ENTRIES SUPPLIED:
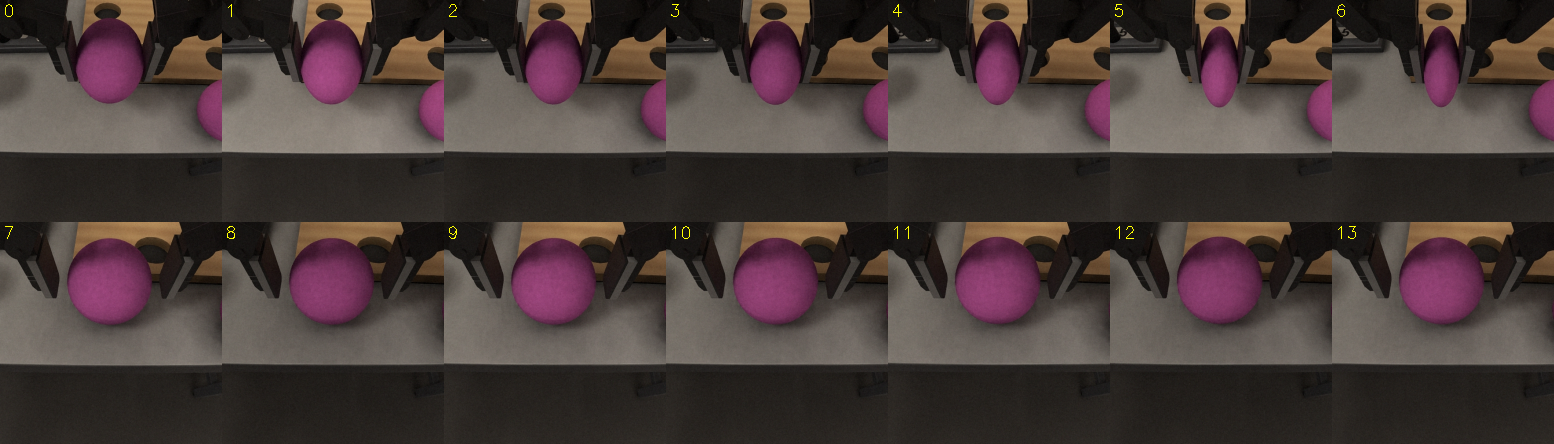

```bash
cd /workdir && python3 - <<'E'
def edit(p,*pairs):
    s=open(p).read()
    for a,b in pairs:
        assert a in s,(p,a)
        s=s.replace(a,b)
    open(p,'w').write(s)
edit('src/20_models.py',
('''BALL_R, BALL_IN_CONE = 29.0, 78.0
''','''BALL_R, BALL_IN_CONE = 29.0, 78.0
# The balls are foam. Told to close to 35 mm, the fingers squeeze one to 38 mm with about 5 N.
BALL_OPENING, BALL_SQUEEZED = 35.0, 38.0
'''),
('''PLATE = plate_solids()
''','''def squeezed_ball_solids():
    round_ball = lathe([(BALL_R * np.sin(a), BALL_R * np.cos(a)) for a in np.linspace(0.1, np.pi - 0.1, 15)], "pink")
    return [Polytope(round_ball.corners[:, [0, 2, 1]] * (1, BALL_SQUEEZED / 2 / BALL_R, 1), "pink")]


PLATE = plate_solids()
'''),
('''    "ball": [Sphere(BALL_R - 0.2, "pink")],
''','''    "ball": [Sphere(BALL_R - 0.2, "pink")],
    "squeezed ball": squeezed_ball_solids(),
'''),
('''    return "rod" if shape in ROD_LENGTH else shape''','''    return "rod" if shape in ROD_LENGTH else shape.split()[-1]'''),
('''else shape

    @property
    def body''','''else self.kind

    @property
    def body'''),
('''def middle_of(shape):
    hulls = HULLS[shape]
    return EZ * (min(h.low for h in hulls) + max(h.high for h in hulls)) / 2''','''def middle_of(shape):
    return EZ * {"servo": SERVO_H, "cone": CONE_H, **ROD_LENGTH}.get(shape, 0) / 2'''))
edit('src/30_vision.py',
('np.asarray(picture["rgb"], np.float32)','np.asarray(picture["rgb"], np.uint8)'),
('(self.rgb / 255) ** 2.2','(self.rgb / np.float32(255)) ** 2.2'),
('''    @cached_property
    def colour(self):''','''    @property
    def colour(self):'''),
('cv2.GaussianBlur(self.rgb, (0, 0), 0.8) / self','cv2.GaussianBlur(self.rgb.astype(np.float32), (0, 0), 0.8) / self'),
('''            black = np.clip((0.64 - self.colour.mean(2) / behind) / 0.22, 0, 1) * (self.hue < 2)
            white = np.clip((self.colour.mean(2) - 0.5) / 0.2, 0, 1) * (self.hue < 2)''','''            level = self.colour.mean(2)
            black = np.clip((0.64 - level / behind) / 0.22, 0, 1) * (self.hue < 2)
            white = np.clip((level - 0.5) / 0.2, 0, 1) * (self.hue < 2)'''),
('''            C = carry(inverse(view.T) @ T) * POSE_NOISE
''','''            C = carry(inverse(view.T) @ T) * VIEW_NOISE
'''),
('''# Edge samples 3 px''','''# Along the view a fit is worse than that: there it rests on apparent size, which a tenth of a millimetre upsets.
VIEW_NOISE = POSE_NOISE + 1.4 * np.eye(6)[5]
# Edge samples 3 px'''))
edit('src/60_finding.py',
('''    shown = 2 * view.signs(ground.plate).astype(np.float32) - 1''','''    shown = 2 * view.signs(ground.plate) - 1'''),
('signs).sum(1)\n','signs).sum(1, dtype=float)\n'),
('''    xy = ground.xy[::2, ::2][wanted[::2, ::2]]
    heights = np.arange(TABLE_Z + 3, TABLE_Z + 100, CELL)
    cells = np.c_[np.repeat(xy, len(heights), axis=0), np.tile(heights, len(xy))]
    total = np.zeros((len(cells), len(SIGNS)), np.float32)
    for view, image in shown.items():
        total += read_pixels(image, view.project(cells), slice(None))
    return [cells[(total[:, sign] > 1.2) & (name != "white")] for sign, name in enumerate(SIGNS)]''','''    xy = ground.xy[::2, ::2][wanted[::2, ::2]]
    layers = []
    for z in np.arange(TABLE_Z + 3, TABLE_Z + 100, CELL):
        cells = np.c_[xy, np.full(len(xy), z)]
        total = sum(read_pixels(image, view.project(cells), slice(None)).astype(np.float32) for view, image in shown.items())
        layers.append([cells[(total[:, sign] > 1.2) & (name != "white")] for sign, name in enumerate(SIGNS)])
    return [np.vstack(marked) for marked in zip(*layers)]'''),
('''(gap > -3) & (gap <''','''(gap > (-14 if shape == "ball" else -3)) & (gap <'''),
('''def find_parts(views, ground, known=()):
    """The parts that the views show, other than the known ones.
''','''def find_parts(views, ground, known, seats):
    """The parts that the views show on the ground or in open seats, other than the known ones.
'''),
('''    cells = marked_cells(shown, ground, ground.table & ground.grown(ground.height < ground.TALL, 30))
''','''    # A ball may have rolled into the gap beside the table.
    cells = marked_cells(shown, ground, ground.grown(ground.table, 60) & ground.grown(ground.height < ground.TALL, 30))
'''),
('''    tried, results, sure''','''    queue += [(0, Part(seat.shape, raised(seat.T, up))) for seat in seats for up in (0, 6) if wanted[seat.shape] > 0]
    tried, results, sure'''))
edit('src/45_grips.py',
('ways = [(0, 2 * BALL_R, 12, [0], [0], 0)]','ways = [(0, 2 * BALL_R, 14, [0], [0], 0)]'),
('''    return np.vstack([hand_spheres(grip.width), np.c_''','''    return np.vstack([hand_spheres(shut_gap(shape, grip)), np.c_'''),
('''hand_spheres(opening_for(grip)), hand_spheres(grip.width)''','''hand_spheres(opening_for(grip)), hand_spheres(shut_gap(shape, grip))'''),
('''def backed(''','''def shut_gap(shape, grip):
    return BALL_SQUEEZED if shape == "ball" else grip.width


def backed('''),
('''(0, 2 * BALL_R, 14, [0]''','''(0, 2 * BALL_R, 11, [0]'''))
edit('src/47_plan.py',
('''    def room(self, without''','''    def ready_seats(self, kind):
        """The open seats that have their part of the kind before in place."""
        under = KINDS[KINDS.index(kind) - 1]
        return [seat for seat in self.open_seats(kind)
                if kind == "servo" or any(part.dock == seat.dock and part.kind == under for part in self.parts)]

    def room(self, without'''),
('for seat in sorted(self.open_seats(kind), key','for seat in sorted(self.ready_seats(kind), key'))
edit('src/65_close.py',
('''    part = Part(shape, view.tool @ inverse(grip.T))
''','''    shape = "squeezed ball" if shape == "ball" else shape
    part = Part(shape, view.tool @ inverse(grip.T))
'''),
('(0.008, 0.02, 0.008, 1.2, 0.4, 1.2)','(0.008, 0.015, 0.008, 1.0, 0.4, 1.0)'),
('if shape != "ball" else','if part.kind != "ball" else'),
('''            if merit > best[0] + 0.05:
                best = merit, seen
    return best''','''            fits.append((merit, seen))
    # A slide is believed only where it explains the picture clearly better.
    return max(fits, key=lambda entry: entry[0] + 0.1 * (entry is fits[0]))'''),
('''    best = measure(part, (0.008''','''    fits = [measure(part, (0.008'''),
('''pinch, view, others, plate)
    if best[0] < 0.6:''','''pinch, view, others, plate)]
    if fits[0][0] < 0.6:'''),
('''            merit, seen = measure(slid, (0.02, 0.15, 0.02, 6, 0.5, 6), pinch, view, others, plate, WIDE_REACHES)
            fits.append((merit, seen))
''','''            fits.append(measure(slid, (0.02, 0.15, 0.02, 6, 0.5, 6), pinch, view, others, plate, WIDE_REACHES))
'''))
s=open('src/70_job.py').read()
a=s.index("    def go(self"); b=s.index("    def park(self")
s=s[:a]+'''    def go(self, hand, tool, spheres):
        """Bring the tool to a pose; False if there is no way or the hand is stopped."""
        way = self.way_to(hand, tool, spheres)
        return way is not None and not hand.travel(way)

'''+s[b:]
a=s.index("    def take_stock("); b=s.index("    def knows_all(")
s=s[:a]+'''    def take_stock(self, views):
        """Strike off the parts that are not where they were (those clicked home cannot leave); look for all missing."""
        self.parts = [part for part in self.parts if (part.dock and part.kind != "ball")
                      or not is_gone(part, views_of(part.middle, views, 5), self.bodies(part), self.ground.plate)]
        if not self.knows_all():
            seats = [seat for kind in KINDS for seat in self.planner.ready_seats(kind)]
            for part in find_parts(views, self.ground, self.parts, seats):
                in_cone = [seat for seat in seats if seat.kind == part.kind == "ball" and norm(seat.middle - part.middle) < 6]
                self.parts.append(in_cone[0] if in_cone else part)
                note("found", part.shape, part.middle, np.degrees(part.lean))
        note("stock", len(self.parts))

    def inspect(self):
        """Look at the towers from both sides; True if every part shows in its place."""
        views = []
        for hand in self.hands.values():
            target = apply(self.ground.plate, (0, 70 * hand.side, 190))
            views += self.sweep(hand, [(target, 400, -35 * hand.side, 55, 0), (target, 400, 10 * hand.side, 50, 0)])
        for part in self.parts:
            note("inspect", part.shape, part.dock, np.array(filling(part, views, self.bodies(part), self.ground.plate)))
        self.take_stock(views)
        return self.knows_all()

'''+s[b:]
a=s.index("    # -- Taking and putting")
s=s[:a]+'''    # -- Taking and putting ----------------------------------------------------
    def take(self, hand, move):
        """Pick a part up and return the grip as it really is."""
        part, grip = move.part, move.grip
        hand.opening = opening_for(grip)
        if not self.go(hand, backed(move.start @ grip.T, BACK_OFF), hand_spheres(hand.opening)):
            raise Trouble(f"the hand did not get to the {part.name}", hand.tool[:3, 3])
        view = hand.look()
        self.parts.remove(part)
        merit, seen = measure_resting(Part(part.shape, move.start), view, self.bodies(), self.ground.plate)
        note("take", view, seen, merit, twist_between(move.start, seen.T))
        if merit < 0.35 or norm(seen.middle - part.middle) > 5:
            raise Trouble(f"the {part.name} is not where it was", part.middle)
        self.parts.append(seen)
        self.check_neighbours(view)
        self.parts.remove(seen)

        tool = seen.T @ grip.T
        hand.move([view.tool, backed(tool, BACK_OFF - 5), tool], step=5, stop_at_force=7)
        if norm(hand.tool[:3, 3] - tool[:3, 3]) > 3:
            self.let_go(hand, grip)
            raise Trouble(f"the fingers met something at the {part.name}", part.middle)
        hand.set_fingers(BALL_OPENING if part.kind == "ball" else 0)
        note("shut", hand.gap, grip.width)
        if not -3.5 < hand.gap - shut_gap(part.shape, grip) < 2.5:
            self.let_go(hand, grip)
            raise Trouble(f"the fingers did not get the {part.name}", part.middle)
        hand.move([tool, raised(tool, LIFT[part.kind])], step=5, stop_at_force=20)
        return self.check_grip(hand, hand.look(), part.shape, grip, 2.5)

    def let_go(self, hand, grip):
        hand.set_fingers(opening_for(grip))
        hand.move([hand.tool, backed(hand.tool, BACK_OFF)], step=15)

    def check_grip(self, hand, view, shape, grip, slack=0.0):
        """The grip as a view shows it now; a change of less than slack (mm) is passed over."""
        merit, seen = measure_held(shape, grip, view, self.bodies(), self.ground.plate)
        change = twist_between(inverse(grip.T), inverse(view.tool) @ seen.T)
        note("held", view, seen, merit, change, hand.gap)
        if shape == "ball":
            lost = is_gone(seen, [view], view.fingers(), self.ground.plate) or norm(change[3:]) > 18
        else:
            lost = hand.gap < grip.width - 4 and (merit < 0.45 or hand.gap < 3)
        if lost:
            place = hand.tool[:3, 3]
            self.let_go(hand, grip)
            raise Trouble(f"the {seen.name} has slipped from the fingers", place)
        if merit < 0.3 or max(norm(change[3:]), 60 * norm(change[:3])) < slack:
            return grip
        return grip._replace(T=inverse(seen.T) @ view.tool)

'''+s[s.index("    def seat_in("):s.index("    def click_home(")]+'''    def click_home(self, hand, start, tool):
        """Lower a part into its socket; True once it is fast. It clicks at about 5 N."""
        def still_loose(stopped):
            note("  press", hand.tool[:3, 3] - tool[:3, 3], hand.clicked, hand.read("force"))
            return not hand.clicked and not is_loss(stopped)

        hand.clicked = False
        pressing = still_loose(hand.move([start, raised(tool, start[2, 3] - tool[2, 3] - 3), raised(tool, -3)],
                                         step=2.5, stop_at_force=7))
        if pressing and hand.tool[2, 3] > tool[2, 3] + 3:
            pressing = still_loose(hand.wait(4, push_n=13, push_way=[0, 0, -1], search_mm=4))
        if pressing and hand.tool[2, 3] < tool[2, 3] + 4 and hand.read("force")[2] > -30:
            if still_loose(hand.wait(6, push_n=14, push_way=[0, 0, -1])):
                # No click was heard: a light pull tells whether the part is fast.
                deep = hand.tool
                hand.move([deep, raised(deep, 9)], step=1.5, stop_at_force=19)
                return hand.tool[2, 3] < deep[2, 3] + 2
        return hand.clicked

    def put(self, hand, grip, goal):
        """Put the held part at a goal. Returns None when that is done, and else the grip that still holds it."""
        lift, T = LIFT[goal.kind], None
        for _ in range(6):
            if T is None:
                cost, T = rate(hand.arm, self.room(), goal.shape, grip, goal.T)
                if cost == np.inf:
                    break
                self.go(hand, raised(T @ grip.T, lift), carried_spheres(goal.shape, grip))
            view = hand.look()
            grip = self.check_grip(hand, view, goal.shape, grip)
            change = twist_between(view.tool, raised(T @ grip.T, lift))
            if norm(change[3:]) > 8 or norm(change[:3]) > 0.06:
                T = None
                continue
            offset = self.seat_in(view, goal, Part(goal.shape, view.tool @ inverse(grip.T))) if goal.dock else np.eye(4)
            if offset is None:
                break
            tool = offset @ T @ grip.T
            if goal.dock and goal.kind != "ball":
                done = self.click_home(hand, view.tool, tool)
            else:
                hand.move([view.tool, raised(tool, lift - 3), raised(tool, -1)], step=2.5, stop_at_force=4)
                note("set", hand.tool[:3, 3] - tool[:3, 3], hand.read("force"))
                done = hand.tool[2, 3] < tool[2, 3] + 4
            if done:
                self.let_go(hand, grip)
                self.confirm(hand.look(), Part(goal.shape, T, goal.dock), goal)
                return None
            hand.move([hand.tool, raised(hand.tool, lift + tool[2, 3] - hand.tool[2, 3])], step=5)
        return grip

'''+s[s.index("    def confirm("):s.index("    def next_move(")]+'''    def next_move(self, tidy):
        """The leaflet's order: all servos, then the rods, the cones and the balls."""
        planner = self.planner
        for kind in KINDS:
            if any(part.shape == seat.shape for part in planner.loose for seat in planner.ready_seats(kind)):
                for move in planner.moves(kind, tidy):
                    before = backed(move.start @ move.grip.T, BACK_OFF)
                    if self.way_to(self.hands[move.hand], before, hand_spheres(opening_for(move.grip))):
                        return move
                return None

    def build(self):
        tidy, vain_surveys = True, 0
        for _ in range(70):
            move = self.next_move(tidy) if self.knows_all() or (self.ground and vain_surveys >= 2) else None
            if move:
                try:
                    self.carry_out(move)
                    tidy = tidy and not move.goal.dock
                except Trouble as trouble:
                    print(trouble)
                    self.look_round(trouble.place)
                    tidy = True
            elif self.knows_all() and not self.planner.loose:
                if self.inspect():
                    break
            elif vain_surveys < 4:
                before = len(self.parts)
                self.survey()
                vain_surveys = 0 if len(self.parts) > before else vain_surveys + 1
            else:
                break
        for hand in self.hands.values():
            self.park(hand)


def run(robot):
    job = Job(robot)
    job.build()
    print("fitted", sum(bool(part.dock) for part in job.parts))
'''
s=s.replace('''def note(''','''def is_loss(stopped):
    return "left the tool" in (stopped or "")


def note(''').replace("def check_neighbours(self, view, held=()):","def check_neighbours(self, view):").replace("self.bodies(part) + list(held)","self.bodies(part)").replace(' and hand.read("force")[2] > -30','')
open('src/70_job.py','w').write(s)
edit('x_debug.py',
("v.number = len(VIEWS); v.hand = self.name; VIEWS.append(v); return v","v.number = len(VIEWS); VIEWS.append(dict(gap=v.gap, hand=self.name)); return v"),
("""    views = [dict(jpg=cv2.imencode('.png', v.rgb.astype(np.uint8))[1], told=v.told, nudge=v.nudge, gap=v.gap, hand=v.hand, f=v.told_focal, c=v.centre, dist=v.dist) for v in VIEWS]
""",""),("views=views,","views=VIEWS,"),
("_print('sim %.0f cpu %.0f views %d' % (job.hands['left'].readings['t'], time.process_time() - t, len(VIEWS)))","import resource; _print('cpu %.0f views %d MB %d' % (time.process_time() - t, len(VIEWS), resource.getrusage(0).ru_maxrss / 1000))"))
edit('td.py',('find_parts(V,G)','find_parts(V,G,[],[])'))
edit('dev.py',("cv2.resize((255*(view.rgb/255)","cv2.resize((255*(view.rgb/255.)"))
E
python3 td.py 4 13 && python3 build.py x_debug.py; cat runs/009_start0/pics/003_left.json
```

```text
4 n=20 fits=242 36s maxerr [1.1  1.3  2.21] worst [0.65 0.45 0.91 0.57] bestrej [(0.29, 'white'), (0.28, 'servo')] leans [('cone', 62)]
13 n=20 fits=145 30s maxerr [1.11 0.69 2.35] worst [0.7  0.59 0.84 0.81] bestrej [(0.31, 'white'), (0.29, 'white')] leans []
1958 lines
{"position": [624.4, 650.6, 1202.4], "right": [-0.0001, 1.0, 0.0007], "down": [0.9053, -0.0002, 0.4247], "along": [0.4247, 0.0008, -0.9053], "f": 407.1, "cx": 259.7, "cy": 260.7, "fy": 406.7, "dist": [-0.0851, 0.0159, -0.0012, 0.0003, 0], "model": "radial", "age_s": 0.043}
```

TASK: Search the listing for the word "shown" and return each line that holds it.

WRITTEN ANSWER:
('''    shown = 2 * view.signs(ground.plate).astype(np.float32) - 1''','''    shown = 2 * view.signs(ground.plate) - 1'''),
    for view, image in shown.items():
        total = sum(read_pixels(image, view.project(cells), slice(None)).astype(np.float32) for view, image in shown.items())
('''    cells = marked_cells(shown, ground, ground.table & ground.grown(ground.height < ground.TALL, 30))
    cells = marked_cells(shown, ground, ground.grown(ground.table, 60) & ground.grown(ground.height < ground.TALL, 30))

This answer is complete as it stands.